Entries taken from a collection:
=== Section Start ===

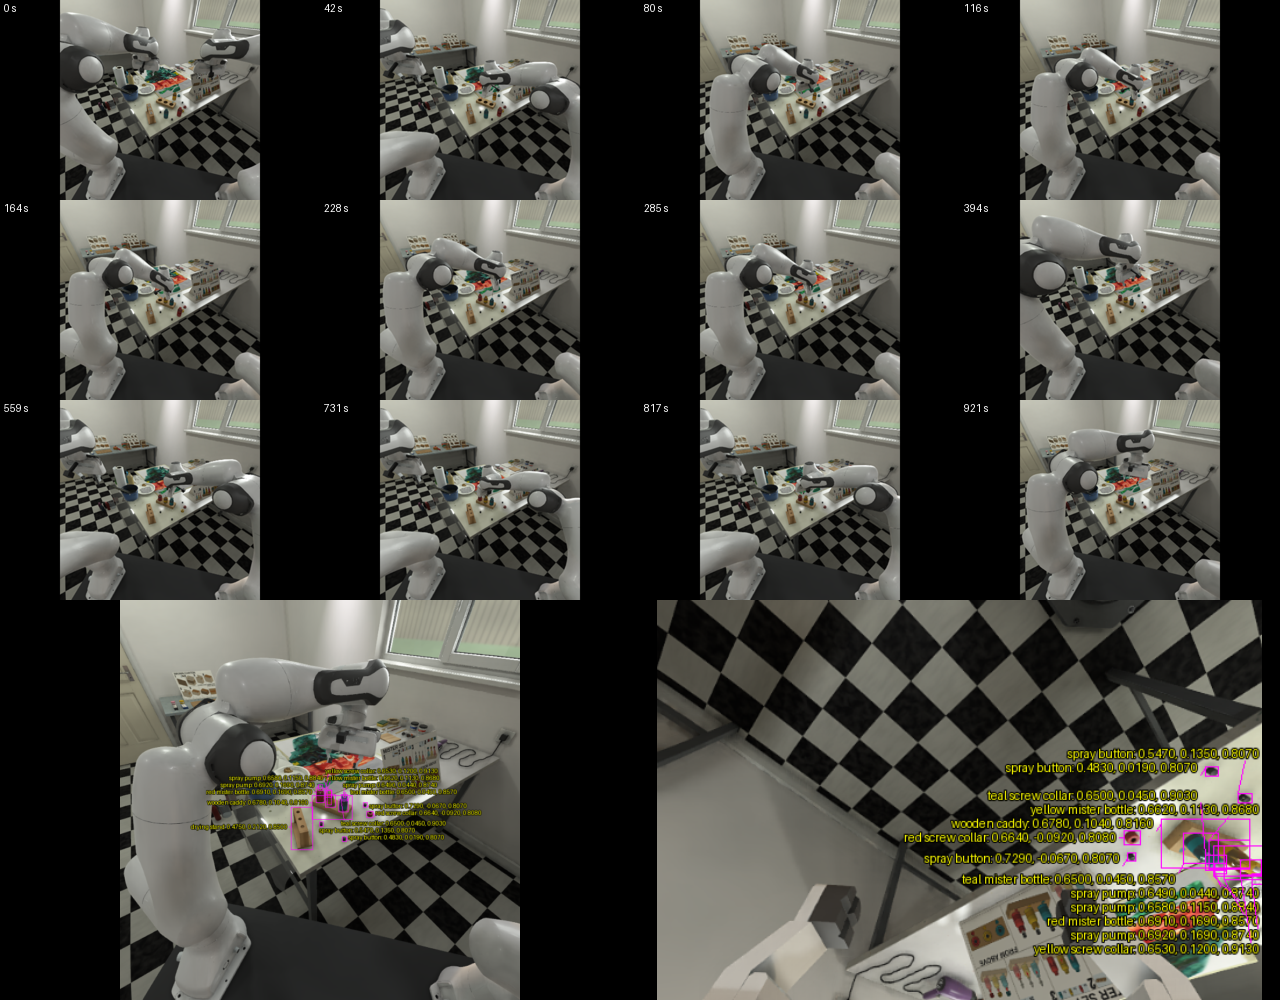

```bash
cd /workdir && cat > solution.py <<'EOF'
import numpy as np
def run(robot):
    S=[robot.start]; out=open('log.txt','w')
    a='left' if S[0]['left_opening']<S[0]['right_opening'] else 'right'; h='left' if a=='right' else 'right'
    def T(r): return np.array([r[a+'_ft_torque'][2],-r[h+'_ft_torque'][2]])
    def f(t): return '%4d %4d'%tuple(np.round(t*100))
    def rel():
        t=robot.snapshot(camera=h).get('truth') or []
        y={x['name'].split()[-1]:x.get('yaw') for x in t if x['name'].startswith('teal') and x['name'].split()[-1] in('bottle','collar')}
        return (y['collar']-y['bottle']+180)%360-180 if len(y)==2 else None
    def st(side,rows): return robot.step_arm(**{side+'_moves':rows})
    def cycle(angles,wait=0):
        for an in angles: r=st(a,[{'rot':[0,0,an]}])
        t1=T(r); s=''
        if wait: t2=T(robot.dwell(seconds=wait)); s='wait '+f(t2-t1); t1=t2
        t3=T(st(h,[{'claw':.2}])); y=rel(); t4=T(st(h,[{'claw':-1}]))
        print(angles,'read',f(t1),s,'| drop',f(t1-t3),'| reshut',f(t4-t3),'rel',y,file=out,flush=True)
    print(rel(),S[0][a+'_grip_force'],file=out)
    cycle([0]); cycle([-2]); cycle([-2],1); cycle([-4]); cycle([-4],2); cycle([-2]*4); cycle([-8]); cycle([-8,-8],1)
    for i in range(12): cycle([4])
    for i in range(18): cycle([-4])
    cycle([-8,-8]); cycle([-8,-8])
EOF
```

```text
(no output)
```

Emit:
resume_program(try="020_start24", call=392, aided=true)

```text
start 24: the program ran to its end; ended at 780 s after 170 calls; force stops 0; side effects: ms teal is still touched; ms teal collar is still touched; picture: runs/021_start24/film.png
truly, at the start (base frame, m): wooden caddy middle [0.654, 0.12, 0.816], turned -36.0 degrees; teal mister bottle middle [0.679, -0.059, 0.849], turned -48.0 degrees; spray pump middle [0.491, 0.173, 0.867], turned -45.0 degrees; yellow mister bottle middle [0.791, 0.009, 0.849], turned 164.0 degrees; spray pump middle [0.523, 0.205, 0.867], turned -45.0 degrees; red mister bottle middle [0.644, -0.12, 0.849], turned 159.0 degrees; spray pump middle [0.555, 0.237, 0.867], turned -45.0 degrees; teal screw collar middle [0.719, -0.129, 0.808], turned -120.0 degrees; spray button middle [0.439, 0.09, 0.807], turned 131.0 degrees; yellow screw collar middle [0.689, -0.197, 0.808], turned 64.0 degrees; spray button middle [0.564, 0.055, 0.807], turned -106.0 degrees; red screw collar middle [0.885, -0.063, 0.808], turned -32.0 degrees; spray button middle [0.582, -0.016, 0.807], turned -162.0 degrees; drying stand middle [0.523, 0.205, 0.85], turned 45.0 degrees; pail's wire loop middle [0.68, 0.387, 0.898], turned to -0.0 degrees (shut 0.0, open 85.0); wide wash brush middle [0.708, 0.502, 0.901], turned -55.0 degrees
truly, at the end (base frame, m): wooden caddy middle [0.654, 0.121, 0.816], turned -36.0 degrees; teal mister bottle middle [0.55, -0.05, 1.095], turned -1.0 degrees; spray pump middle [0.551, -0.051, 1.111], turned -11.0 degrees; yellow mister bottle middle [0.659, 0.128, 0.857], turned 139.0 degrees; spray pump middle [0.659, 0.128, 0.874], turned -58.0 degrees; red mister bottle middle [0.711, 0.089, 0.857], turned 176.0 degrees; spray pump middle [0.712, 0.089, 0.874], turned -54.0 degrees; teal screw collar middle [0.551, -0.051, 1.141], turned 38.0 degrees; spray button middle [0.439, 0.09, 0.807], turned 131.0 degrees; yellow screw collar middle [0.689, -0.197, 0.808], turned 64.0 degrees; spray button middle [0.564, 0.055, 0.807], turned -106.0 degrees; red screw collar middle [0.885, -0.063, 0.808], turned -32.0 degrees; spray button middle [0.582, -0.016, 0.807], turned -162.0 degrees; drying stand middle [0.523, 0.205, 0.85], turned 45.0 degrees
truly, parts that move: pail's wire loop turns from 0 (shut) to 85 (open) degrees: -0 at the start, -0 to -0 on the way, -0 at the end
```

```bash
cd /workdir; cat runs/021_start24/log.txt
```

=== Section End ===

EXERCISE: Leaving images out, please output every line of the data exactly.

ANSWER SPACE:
```bash
cd /workdir && cat > solution.py <<'EOF'
import numpy as np
def run(robot):
    S=[robot.start]; out=open('log.txt','w')
    a='left' if S[0]['left_opening']<S[0]['right_opening'] else 'right'; h='left' if a=='right' else 'right'
    def T(r): return np.array([r[a+'_ft_torque'][2],-r[h+'_ft_torque'][2]])
    def f(t): return '%4d %4d'%tuple(np.round(t*100))
    def rel():
        t=robot.snapshot(camera=h).get('truth') or []
        y={x['name'].split()[-1]:x.get('yaw') for x in t if x['name'].startswith('teal') and x['name'].split()[-1] in('bottle','collar')}
        return (y['collar']-y['bottle']+180)%360-180 if len(y)==2 else None
    def st(side,rows): return robot.step_arm(**{side+'_moves':rows})
    def cycle(angles,wait=0):
        for an in angles: r=st(a,[{'rot':[0,0,an]}])
        t1=T(r); s=''
        if wait: t2=T(robot.dwell(seconds=wait)); s='wait '+f(t2-t1); t1=t2
        t3=T(st(h,[{'claw':.2}])); y=rel(); t4=T(st(h,[{'claw':-1}]))
        print(angles,'read',f(t1),s,'| drop',f(t1-t3),'| reshut',f(t4-t3),'rel',y,file=out,flush=True)
    print(rel(),S[0][a+'_grip_force'],file=out)
    cycle([0]); cycle([-2]); cycle([-2],1); cycle([-4]); cycle([-4],2); cycle([-2]*4); cycle([-8]); cycle([-8,-8],1)
    for i in range(12): cycle([4])
    for i in range(18): cycle([-4])
    cycle([-8,-8]); cycle([-8,-8])
EOF
```

```text
(no output)
```

Emit:
resume_program(try="020_start24", call=392, aided=true)

```text
start 24: the program ran to its end; ended at 780 s after 170 calls; force stops 0; side effects: ms teal is still touched; ms teal collar is still touched; picture: runs/021_start24/film.png
truly, at the start (base frame, m): wooden caddy middle [0.654, 0.12, 0.816], turned -36.0 degrees; teal mister bottle middle [0.679, -0.059, 0.849], turned -48.0 degrees; spray pump middle [0.491, 0.173, 0.867], turned -45.0 degrees; yellow mister bottle middle [0.791, 0.009, 0.849], turned 164.0 degrees; spray pump middle [0.523, 0.205, 0.867], turned -45.0 degrees; red mister bottle middle [0.644, -0.12, 0.849], turned 159.0 degrees; spray pump middle [0.555, 0.237, 0.867], turned -45.0 degrees; teal screw collar middle [0.719, -0.129, 0.808], turned -120.0 degrees; spray button middle [0.439, 0.09, 0.807], turned 131.0 degrees; yellow screw collar middle [0.689, -0.197, 0.808], turned 64.0 degrees; spray button middle [0.564, 0.055, 0.807], turned -106.0 degrees; red screw collar middle [0.885, -0.063, 0.808], turned -32.0 degrees; spray button middle [0.582, -0.016, 0.807], turned -162.0 degrees; drying stand middle [0.523, 0.205, 0.85], turned 45.0 degrees; pail's wire loop middle [0.68, 0.387, 0.898], turned to -0.0 degrees (shut 0.0, open 85.0); wide wash brush middle [0.708, 0.502, 0.901], turned -55.0 degrees
truly, at the end (base frame, m): wooden caddy middle [0.654, 0.121, 0.816], turned -36.0 degrees; teal mister bottle middle [0.55, -0.05, 1.095], turned -1.0 degrees; spray pump middle [0.551, -0.051, 1.111], turned -11.0 degrees; yellow mister bottle middle [0.659, 0.128, 0.857], turned 139.0 degrees; spray pump middle [0.659, 0.128, 0.874], turned -58.0 degrees; red mister bottle middle [0.711, 0.089, 0.857], turned 176.0 degrees; spray pump middle [0.712, 0.089, 0.874], turned -54.0 degrees; teal screw collar middle [0.551, -0.051, 1.141], turned 38.0 degrees; spray button middle [0.439, 0.09, 0.807], turned 131.0 degrees; yellow screw collar middle [0.689, -0.197, 0.808], turned 64.0 degrees; spray button middle [0.564, 0.055, 0.807], turned -106.0 degrees; red screw collar middle [0.885, -0.063, 0.808], turned -32.0 degrees; spray button middle [0.582, -0.016, 0.807], turned -162.0 degrees; drying stand middle [0.523, 0.205, 0.85], turned 45.0 degrees
truly, parts that move: pail's wire loop turns from 0 (shut) to 85 (open) degrees: -0 at the start, -0 to -0 on the way, -0 at the end
```

```bash
cd /workdir; cat runs/021_start24/log.txt
```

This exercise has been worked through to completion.